И тут звонок: нужен ли мне Тацит? Необходим!
…Двухтомник у меня, раскрыт передо мной – «История» (перевод Георгия Кнабе): «Я приступаю к рассказу о временах, исполненных несчастий, изобилующих жестокими битвами, смутами и распрями, о временах, диких и неистовых даже в мирную пору».
А за окном – гроза. Как иллюстрация к стихотворению Льва Смирнова «Чтение Тáцита»:
Я Тáцита читал в грозу
В какой-то захолустной
чайной.
Что может быть
необычайней,
Чем чтенье Тáцита в грозу
В какой-то допотопной
чайной?
Передо мною древний текст
Особым смыслом наполнялся,
Когда вокруг народ смеялся.
Когда сосед ругал бифштекс, –
Меж тем Тиберий к власти
рвался.
А ведь была латынь когда-то в моде и в России – официальным языком, основанной в 1725-м Российской академии наук, доклады, протоколы заседаний – все было на латыни. Я (в фантазиях моих) в ознаменование сего 200-летия вернул бы Академии для всяких торжеств и посвящений в академики меднозвучную латынь, а студентам – их славный гимн еще со времен средневековых вагантов: «Gaudeamus igitur, juvenes dum sumus!» («Итак, будем веселиться, пока мы молоды!»)

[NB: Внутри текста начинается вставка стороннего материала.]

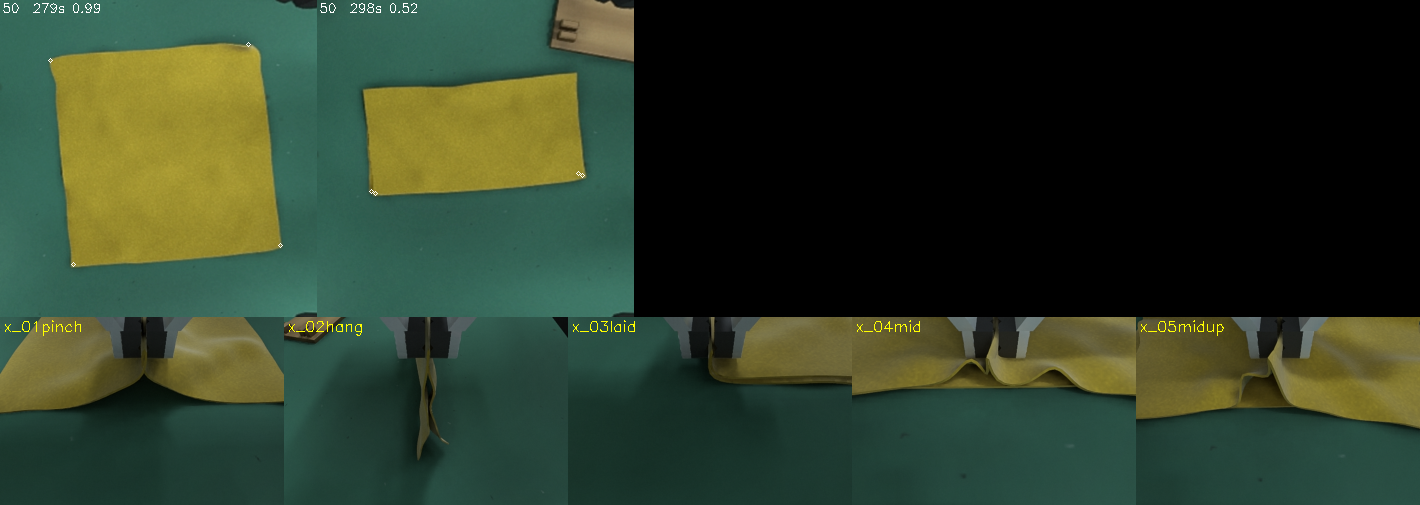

Нет, латынь еще жива! Я даже знаю людей, для которых она и жива, и любима: это Максим Амелин (Москва) и Рахель Торпусман (Иерусалим), храню сборники их переводов из Гая Валерия Катулла. Многие ставят Катулла даже выше Горация: мол, у Горация слишком много меди (медные башни, доспехи, даже медные груди), а у Катулла слышен птичий щебет, звук поцелуев, плещет вино, у него вздыхают, кашляют, чихают – все звуки мира, а не войны.
А ведь это Горацию Рим и весь мир обязаны тем, что Овидий стал поэтом, – этот молодой человек только начинал карьеру, был одним из трех триумвиров, избранных римлянами надзирать за содержанием преступников в тюрьмах. Гораций убедил его бросить службу.
Мне кажется, в самих переводчиках с латыни есть что-то от римлян.
…Все чаще слышу заклинание: «Москва – третий Рим». Вглядываюсь в лица горожан, в улицы, площади. Слов нет, хороша станция метро «Римская», да ведь этого мало.